To: MrGreenJeans who wrote (6855)7/17/1999 10:48:00 PM
From: Digger Sacket  Read Replies (2) | Respond to of 15132
 
China vs. Taiwan:

"The new flare-up has rippled through Asian financial markets, also hurting China's own markets in Hong Kong, Shanghai and Shenzhen. Taiwan authorities marshaled billions of dollars of funds from four state funds Saturday to halt a sharp stock market skid."

Interesting to see on Monday what effect this has on the U.S. markets.
Anything can spook the markets these days.

BTW - "It's what the guru does, not what he says." In this case, if the guru recommends being 100% invested, he gets the credit if the market goes up, and takes the heat if the market tanks.

Digger



To: MrGreenJeans who wrote (6855)7/17/1999 11:28:00 PM
From: Alan Bell  Respond to of 15132
 
MGJ,

It is important to separate the fact that we are richly valued from a trigger that might force a renormalization of that valuation. At 28 times PE, there is no question that we are richly valued.

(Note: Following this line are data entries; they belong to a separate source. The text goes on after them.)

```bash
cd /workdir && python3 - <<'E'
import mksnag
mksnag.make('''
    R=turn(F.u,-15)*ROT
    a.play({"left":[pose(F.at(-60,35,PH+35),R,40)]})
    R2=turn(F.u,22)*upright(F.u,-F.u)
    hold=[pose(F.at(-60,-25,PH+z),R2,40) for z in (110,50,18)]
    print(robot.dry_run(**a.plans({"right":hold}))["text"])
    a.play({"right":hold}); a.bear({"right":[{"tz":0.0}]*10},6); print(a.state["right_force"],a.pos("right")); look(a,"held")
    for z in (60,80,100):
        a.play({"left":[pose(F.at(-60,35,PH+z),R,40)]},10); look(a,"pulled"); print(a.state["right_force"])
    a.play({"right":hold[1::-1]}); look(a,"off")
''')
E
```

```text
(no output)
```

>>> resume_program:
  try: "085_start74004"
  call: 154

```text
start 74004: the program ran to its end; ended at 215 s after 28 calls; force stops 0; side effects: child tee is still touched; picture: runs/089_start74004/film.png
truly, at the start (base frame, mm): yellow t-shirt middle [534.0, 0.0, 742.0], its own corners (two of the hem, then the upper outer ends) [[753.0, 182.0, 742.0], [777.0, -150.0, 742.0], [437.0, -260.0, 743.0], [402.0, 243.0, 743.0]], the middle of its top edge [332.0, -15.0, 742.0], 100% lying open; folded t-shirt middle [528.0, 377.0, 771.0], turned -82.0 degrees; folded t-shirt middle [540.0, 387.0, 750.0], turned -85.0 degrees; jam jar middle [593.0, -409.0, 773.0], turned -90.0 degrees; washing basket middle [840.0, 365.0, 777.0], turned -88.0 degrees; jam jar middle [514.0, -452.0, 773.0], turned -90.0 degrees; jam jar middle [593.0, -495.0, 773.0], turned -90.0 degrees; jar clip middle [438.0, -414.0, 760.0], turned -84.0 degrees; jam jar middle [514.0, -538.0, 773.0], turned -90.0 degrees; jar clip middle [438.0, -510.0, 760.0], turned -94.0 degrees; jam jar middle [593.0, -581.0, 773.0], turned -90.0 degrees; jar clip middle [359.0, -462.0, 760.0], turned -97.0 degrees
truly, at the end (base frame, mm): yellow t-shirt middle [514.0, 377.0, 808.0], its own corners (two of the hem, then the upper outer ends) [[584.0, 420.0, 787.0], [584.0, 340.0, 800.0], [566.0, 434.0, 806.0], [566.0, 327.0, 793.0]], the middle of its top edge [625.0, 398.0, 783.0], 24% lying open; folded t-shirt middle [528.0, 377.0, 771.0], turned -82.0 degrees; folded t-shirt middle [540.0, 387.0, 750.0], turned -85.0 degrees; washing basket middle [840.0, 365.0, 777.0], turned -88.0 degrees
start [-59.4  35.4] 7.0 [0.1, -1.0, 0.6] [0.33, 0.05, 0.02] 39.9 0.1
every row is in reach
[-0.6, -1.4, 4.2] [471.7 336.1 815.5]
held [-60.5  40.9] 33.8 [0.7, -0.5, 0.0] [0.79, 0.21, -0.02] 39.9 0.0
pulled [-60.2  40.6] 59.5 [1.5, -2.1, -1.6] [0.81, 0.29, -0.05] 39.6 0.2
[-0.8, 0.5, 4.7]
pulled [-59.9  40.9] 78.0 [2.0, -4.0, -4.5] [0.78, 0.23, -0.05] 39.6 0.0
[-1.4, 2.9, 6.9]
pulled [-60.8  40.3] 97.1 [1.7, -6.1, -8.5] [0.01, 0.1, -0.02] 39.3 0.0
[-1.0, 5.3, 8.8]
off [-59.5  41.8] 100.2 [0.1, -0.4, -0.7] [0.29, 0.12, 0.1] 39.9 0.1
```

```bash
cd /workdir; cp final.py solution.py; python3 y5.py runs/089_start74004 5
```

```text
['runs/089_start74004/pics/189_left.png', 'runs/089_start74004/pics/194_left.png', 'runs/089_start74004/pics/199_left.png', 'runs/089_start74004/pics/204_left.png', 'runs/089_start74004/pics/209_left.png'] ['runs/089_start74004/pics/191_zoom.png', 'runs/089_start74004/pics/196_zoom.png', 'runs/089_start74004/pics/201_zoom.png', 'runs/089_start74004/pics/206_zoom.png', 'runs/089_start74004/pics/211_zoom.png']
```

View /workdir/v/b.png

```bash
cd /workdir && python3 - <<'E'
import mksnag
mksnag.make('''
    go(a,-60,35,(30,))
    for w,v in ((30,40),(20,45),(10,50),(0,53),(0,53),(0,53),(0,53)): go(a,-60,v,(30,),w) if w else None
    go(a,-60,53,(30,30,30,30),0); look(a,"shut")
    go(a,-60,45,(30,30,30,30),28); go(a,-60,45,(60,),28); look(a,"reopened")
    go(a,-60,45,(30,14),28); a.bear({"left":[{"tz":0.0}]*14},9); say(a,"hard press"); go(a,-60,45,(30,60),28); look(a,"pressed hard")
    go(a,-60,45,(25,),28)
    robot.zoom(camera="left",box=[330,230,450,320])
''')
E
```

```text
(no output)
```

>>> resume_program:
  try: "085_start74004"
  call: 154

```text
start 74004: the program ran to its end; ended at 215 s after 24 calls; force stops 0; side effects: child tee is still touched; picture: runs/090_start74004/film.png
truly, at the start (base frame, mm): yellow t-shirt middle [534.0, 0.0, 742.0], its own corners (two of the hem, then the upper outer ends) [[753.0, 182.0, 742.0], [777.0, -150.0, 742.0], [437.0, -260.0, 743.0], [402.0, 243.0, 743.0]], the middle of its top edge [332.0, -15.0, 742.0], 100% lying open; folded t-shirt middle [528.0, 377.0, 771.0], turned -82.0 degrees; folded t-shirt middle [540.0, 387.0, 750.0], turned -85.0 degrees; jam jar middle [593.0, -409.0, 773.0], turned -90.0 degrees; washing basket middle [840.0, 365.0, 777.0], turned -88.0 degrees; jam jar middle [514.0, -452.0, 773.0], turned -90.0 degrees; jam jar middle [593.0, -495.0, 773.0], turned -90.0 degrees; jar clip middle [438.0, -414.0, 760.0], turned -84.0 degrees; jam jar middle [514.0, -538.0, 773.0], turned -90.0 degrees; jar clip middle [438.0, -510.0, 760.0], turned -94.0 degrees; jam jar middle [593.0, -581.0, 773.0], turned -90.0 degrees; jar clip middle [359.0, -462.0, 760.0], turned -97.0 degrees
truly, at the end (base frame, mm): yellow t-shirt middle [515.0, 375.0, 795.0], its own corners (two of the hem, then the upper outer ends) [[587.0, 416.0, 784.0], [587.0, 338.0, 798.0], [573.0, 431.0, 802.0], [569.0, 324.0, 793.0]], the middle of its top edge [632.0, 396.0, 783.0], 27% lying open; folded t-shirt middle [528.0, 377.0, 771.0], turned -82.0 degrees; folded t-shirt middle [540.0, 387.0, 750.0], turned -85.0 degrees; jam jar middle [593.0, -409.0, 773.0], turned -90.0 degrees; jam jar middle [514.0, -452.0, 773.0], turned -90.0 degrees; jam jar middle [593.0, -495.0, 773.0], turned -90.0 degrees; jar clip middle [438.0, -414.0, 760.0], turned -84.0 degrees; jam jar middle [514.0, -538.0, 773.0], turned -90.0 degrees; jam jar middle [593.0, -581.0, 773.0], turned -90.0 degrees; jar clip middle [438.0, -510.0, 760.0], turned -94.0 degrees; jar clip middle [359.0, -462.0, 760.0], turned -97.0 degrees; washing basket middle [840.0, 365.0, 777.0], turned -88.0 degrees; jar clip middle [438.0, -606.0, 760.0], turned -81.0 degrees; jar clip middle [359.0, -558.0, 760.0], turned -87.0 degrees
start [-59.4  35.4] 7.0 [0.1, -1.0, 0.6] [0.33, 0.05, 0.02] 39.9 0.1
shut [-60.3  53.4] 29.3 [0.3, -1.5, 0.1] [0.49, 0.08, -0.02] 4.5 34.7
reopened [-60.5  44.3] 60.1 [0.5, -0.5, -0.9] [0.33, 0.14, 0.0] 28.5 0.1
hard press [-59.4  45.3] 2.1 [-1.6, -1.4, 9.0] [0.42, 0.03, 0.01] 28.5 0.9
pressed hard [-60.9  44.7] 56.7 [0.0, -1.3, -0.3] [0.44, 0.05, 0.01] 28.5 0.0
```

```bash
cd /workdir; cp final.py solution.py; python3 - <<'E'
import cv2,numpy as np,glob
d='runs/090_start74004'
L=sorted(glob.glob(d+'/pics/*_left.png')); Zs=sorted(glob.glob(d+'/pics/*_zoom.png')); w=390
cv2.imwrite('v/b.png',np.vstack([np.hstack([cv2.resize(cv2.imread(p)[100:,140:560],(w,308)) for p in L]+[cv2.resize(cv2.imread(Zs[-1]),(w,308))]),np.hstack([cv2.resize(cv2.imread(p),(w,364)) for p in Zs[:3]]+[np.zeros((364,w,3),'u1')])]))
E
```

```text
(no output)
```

But it needs a trigger to change the momentum. The sentiment indicators might be one possible trigger. Another more important one might be the perception that inflation is returning. After the April CPI, it looked like it might be returning. But with two very good inflation reports, I claim the "perception" is that it is not returning. Of course, this could change.

You paint a scenario that we are near a market top. But let me paint another possible scenario - Interest rates move back down somewhat, allowing PE to expand a little more and the market to rise. This continues into next year as actual earnings continue to increase pulling some pressure off the PE. At the same time, productivity continues to increase into 2000 and beyond, keeping wage pressure in check. (After Y2K, I believe, that many companies are going to increase business to business commerce allowing major gains in productivity.) So the bull market just continues.

Now I don't know whose scenario is correct. But I propose this as a plausible alternative. It is one where getting out of the market now could be detrimental because there would be no place to get back in. Of course, if Bob calls a sell, I am out.

-- Alan



To: MrGreenJeans who wrote (6855)7/18/1999 10:00:00 AM
From: Carl R.  Respond to of 15132
 
I think that the salient point is that the economy is healthy, and is likely to continue to be healthy for another decade, and that a decade from now the markets will be much higher than they are now. Any correction is likely to be short term. Therefore there is significant risk in calling for a correction that doesn't happen. The risks are still equal on both sides fo a long term investor.